What will it take to improve Bay View High School’s reputation?

Alan Borsuk

If you drive south on the Hoan Bridge and the Lake Parkway, you can see Bay View High School rising over the surrounding neighborhood, massive and prominent on the landscape.
That symbolized the role of Bay View High School for decades, a pillar of the close-knit Bay View area, the place where thousands of neighborhood kids got diplomas that showed they were on good paths, often toward becoming part of working-class Milwaukee.
It’s been a long time since Bay View High was so connected to the social fabric of the community around it. The high school became the place kids from Bay View don’t go. Name a long list of other schools in the city and suburbs and Bay View kids are enrolled in all of them.

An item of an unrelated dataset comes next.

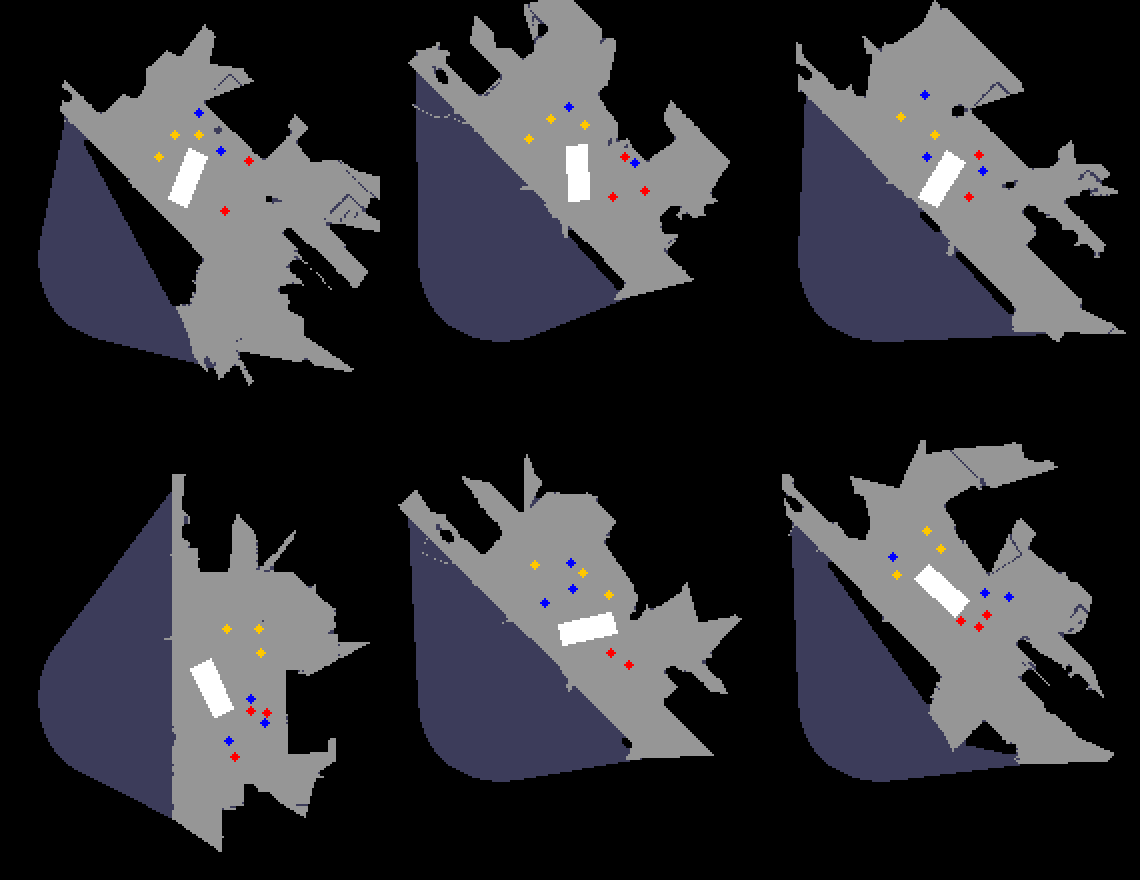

Bay View High stands now as a symbol of the problems facing large high schools in Milwaukee. When 30 teens were arrested at the school on Thursday because of a large outbreak of fights – and all of it before breakfast was over – Bay View became the hot spot for worry about schools in the city.
We could discuss for a long time the changes in the school, talking about race, racism, family breakdown, class, culture, changing times and more. The realities are that Bay View has become a school where large numbers of students come from homes shaped by social dysfunctions and poverty, where seven out of eight students in the formerly 100% white school are from minority groups, where a large portion of the school is bused from elsewhere, where academic performance is not strong and the culture that supports academic excellence is limited to small groups of kids, where safety and behavior are big concerns, and where unhappiness about student-related problems is high among neighbors.